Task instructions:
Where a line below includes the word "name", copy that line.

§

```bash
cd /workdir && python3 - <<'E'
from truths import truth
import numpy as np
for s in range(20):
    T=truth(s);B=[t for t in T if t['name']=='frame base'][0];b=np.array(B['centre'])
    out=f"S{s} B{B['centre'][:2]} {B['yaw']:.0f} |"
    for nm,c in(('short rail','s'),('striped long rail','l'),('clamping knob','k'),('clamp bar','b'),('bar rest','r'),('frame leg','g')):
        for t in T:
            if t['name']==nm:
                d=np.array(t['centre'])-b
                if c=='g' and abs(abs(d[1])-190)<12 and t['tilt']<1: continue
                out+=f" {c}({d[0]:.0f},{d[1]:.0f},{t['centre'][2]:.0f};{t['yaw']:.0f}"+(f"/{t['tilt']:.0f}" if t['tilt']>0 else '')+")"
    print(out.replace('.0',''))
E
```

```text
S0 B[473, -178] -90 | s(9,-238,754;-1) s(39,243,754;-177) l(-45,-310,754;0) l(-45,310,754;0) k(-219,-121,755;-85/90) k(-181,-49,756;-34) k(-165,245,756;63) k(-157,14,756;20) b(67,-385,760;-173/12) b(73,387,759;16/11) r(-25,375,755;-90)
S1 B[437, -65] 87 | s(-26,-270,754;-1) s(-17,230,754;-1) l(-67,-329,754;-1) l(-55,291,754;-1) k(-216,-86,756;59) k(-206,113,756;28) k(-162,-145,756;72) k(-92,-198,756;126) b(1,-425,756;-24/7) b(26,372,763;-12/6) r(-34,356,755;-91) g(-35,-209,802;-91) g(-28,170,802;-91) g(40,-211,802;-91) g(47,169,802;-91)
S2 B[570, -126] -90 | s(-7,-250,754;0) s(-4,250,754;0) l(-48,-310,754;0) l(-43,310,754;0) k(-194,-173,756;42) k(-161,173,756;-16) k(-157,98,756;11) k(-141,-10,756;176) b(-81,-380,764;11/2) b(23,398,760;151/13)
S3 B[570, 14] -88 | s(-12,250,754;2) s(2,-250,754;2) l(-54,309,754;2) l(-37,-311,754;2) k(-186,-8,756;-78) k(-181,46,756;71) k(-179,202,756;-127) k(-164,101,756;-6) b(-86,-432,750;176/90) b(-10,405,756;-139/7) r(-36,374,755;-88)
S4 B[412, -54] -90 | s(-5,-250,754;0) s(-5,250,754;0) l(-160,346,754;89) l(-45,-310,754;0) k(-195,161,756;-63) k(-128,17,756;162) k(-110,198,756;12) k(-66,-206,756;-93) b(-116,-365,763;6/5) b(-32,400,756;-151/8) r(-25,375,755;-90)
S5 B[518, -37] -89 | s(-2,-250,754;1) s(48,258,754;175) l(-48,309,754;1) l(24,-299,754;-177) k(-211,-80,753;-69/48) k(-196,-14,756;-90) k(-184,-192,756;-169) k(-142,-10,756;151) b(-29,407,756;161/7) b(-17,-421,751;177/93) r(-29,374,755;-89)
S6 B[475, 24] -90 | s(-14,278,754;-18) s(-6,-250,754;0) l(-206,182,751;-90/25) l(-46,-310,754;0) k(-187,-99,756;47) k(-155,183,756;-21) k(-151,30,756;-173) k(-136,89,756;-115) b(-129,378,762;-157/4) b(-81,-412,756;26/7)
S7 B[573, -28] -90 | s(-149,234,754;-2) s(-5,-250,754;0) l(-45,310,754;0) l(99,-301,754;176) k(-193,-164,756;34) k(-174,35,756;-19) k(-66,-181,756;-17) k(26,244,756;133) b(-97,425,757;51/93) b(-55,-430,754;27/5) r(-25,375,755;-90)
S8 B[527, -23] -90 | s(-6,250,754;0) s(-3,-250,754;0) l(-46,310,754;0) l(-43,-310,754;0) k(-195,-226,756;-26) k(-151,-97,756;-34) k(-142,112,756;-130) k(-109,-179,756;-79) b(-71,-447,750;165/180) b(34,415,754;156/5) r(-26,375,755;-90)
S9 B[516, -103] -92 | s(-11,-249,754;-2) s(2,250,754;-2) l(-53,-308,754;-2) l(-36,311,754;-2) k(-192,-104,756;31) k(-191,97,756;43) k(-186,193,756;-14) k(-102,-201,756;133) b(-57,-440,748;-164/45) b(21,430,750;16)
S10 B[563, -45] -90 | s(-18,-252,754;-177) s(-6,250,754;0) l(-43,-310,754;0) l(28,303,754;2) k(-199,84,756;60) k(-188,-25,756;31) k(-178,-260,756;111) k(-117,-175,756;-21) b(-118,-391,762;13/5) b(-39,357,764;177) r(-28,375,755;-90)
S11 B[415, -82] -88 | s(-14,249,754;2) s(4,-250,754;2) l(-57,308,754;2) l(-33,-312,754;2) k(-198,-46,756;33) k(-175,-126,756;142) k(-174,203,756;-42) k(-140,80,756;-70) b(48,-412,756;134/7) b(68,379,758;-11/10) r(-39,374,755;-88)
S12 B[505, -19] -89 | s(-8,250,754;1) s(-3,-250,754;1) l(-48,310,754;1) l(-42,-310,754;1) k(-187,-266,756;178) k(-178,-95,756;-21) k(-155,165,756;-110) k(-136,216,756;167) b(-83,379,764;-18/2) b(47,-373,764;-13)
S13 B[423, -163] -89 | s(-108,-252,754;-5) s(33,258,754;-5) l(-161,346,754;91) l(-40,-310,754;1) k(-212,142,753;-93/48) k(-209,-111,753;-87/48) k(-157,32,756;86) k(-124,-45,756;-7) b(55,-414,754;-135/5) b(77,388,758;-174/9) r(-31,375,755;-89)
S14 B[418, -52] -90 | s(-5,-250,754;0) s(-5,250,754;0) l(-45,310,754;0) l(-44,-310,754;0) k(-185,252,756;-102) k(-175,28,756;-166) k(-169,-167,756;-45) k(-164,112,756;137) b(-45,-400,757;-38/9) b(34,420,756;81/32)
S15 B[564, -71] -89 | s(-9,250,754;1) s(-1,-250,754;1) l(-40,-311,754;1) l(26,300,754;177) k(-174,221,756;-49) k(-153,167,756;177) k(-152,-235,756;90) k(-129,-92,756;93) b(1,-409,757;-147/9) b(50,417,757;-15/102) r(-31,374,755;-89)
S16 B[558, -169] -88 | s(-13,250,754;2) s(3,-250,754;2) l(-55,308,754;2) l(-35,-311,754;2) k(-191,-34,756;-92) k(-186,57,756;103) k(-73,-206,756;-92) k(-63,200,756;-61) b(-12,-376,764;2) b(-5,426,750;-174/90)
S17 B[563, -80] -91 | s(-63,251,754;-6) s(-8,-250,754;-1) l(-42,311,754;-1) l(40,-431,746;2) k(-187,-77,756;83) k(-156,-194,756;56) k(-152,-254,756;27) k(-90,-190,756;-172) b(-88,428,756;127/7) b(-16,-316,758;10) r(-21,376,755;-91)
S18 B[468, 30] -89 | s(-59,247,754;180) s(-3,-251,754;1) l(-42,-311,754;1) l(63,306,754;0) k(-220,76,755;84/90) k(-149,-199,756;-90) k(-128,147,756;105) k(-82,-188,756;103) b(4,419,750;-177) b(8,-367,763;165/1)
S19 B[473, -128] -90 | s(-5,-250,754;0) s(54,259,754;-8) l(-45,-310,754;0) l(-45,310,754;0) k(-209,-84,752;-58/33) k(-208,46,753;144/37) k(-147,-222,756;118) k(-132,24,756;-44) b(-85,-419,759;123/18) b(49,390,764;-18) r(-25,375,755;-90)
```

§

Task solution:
    T=truth(s);B=[t for t in T if t['name']=='frame base'][0];b=np.array(B['centre'])
            if t['name']==nm:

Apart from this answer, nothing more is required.